Las investigaciones en los seres humanos, en cualesquiera de sus formas, son difciles. No es lo mismo que la asistencia clínica, en la que médico y paciente colaboran para tratar la enfermedad de este último. En ese caso, eligen el tratamiento que consideran más adecuado, y el único objetivo es que el paciente mejore.
La finalidad de la investigación, por otro lado, es responder a una duda científica. Pese a que los científicos trabajan mucho para minimizar los riesgos para las personas, la ciencia debe ser lo primero. A veces, acceder a tratamientos experimentales puede salvar vidas, pero, por lo general, los voluntarios que participan en una investigación se exponen a riesgos que no tendrían durante una atención médica normal.
Al ofrecerse voluntariamente a participar en estudios, esas personas sacrifican una parte de su propia seguridad en favor de otras, enfermos que tendrán una vida mejor si las investigaciones son eficaces. Es como el bombero que corre hacia un edificio en llamas para rescatar a las personas atrapadas en su interior, que elige ponerse en peligro por el bien de los demás.
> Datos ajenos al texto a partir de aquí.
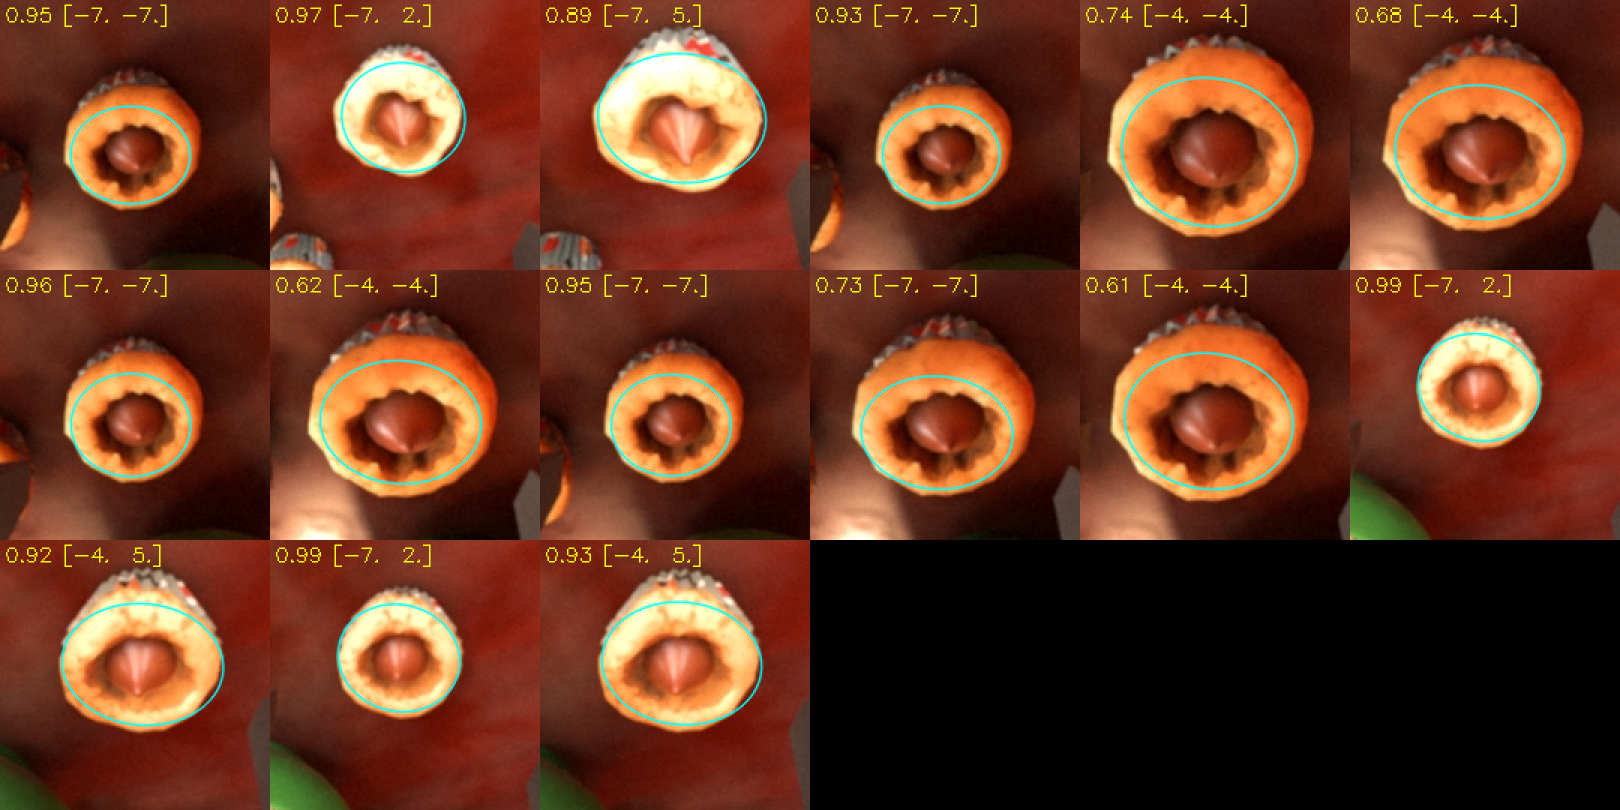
El elemento clave, desde luego, es que el voluntario tiene que saber exactamente dónde se está metiendo. Se denomina consentimiento informado, y suele presentarse en forma de un documento extenso que explica el propósito de la investigación y enumera los riesgos que entraña participar. Es un buen sistema, aunque no es perfecto. Los voluntarios no siempre lo leen con detenimiento, sobre todo si es muy largo. A veces, los investigadores omiten aspectos porque el engaño es una parte esencial del estudio. No obstante, en general, los científicos hacen todo lo posible para asegurarse de que los voluntarios son colaboradores dispuestos a abordar los misterios de la conducta humana.